Head down just trying to do my hobbies, my job and some fun stuff like a virtual Bob Ross painting session tonight.
There’s really nothing I can do besides voting and having others vote.
Writing my reps just gets me form responses.
The only country I can flee to is Ukraine since I was born there and uh…
Compartmentalization. I only focus on what I can control. I read local news and mostly ignore national stuff because it is beyond my ability to affect change.
A particularly insidious strain of Christianity trained me to resign myself to a premature death when I was still a teenager. Hasn’t happened yet, and I’m in no hurry, because I care deeply for others. While I hate religion very much, it did instill in me very little fear of death… I’m afraid for the fate of humanity so much more than my own.
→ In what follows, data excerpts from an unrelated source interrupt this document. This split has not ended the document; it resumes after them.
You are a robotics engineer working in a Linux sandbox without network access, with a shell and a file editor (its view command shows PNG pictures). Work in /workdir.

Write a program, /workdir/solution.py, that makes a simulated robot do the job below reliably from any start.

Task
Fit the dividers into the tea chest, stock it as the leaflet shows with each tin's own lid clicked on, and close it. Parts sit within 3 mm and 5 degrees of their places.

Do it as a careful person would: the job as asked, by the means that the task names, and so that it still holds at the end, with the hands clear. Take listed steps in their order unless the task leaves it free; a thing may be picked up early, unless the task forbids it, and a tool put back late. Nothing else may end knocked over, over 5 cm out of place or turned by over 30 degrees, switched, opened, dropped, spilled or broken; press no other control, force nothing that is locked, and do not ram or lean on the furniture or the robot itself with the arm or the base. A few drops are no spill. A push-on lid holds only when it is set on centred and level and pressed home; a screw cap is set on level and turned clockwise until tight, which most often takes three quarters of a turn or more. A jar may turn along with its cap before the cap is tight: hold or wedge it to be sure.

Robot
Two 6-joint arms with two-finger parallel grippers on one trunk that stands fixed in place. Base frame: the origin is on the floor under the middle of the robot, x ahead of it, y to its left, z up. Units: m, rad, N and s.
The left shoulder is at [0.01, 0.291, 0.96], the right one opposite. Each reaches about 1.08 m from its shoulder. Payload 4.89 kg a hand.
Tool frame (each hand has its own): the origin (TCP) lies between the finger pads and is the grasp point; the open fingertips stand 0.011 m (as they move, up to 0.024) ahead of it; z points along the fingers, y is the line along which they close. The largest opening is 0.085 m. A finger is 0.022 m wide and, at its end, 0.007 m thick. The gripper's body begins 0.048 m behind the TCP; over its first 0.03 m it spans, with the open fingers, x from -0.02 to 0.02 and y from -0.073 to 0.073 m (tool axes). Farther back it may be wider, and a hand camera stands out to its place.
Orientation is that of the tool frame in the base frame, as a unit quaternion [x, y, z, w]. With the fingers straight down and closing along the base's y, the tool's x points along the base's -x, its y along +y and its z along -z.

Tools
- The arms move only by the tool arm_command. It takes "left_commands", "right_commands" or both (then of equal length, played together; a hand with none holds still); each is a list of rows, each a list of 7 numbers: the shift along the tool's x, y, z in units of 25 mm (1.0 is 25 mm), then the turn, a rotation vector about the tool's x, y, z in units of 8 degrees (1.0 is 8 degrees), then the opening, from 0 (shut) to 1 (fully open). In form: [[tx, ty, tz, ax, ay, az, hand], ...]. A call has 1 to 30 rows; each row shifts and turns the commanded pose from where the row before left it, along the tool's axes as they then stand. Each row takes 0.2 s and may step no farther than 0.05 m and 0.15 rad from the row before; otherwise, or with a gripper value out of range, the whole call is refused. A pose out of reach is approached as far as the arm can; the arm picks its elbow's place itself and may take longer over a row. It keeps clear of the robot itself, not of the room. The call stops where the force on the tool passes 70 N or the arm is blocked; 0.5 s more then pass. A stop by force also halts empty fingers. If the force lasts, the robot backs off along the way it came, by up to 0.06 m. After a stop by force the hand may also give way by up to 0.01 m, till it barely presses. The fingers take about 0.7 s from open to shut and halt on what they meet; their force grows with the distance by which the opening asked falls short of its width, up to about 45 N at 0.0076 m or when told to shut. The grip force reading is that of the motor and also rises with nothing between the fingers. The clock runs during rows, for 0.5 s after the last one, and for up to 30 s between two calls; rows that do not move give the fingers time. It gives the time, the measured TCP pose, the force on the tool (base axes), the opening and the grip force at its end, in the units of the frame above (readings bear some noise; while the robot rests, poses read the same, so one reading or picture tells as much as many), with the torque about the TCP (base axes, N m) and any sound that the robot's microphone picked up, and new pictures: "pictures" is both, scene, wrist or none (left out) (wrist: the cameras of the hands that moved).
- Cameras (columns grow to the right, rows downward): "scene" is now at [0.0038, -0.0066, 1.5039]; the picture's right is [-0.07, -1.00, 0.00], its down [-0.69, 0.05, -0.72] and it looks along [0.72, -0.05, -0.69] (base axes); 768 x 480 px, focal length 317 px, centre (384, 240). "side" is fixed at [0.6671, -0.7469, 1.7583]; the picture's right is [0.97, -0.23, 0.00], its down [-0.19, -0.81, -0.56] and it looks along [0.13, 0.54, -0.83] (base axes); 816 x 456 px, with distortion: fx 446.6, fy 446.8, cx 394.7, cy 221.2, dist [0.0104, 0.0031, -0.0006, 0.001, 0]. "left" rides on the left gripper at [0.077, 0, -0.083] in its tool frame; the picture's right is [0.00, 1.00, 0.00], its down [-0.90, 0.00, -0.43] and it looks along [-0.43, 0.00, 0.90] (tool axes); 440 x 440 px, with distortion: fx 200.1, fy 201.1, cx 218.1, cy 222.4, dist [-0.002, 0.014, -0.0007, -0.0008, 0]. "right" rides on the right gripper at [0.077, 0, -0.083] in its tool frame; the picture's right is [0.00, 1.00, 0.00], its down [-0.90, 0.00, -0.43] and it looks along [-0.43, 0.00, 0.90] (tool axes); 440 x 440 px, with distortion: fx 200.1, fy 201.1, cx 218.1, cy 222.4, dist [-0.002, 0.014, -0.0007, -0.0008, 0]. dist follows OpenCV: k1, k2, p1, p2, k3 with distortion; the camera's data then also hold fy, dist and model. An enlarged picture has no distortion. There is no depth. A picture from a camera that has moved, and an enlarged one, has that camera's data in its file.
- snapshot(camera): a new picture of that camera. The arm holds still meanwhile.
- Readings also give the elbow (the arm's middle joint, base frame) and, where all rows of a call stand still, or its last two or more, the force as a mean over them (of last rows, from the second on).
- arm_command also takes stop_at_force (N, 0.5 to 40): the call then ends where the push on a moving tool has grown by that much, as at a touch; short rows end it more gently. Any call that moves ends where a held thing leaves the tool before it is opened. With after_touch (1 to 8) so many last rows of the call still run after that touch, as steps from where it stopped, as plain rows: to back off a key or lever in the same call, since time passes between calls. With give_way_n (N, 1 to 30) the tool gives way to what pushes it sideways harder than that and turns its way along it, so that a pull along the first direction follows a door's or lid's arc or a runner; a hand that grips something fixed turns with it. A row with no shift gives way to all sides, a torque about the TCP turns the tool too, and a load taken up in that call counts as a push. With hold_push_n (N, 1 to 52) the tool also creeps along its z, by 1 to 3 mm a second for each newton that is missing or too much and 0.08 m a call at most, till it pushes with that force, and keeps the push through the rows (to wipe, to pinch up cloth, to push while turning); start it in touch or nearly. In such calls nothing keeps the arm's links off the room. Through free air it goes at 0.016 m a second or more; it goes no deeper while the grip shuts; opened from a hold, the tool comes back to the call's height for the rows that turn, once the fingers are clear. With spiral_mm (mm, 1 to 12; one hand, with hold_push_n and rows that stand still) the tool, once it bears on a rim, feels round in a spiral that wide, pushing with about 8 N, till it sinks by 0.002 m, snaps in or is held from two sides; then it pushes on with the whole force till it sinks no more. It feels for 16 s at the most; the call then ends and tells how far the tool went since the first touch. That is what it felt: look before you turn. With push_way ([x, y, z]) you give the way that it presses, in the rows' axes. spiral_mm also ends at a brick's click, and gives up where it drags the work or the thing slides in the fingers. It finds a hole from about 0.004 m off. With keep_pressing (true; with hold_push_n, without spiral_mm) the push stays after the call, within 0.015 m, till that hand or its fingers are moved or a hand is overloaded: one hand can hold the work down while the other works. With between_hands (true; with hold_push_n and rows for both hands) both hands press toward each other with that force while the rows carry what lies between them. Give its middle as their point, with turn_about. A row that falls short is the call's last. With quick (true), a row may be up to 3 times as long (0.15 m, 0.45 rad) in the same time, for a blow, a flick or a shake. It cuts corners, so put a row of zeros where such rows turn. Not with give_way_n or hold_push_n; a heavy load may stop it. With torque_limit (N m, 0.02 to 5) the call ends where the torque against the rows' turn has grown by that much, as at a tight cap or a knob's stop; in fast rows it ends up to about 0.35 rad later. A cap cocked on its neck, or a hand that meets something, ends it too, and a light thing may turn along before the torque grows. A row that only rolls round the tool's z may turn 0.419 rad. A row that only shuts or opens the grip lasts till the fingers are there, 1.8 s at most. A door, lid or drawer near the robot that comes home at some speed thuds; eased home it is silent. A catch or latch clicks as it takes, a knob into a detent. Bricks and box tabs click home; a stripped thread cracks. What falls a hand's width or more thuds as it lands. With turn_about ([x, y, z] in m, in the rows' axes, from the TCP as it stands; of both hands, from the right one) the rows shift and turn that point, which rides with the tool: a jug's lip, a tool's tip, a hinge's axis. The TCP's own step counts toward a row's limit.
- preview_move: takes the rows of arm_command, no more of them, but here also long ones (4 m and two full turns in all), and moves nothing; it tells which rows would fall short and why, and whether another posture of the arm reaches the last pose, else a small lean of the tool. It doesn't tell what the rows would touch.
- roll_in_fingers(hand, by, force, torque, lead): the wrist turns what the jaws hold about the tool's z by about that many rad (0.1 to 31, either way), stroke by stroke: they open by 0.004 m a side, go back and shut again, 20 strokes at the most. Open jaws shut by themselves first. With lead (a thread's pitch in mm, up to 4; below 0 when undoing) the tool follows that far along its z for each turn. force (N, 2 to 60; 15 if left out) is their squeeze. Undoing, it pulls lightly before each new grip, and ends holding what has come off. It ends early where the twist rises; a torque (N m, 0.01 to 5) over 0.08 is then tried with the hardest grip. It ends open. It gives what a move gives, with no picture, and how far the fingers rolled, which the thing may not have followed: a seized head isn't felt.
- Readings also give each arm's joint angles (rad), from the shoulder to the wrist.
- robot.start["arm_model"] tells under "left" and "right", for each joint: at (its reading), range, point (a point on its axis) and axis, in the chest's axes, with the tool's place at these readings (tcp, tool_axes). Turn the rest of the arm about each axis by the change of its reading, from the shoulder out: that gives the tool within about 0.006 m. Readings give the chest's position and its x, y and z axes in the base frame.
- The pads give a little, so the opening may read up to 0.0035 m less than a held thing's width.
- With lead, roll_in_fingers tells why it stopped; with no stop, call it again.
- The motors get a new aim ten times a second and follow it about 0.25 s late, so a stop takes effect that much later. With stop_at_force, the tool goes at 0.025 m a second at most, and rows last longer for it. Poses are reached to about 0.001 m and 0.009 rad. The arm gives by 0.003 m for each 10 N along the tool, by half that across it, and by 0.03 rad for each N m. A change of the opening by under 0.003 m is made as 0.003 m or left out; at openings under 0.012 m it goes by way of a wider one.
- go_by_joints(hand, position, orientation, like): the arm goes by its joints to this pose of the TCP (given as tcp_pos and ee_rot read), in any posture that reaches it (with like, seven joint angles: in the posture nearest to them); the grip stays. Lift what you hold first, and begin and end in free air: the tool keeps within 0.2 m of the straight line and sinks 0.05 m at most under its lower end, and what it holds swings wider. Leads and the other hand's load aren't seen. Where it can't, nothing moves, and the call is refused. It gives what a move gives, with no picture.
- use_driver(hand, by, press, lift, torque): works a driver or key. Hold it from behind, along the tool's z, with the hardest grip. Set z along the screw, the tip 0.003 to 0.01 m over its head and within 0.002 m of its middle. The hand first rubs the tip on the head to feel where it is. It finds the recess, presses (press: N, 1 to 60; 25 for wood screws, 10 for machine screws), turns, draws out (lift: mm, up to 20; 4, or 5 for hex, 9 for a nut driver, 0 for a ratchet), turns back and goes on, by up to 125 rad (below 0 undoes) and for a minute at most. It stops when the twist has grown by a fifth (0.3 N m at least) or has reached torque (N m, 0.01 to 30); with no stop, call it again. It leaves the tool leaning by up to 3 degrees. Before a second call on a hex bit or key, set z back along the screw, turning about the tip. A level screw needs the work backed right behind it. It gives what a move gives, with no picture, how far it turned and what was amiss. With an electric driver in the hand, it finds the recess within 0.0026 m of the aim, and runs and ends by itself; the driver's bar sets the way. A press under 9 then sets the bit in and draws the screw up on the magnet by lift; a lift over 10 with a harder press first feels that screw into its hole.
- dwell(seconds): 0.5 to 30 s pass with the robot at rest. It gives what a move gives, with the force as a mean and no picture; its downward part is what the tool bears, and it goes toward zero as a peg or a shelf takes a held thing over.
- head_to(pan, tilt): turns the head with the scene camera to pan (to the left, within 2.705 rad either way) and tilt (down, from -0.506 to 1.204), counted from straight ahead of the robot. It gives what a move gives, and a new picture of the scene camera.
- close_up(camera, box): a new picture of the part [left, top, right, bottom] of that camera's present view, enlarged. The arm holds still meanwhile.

I’m going to be in Hawaii for Election day. I already voted. Nothing more I can do personally. Gotta focus on the controllables in life. Going to try n enjoy paradise and tune it out as much as I can.
STOP
Yo, save the complaint
For a party conversation
The world is loaded
It’s lit to pop and nobody is gonna stop
I have automated scripts to send that to any political text
Honestly, other than voting and trying to get those around me to actually give a shit, I’m not. Like in the past two elections, I’m having trouble grasping the fact that half of the (voting) country wants to elect a fascist. My mother told me over the phone that one of her neighbors is voting for Trump because “his wife is absolutely gorgeous”. Like, how do you even respond to that, especially in any calm way?
Oh, and someone here reminded me: cannabis. Lots and lots of it.
If you vote for someone because you think their wife is hot I don’t think you should be allowed to vote.
Oh, and someone here reminded me: cannabis. Lots and lots of it.
I shudder to think about how poorly I’d be handling things if I didn’t have cannabis lol
I figured out who to vote for and mostly lost faith in the American people. I deeply understand that the system is broken but electing a fascist is not the way to fix it unless you want it completely broken. Honestly pretty depressed about the whole thing because prospects are grim and I have little hope for the future after the past 10 years.
I do think Harris will win, but the fact that it’s this close is disconcerting.
People outside of US have the right to worry about this election as well imo. It’s one of many currently on-going battles of autocracy vs democracy and this election will heavily shape the battlefield.
I wish all of the luck to my American friends and really that’s all non-americans can do so I’ll just grab a joint and catch up on the new season of What We Do In The Shadows until this blows over.
I’ve been writing postcards and letters to voters. It’s a little too late to jump on the postcard wagon but letters can be written until 10/29. It’s super easy, you’re provided templates, instructions and addresses, you just need paper, envelopes and stamps.
I wrote a ton of both and it did wonders to distract me and give me something of purpose to do at the same time.
I’m pretty sure text banking and phone banking is still going on too.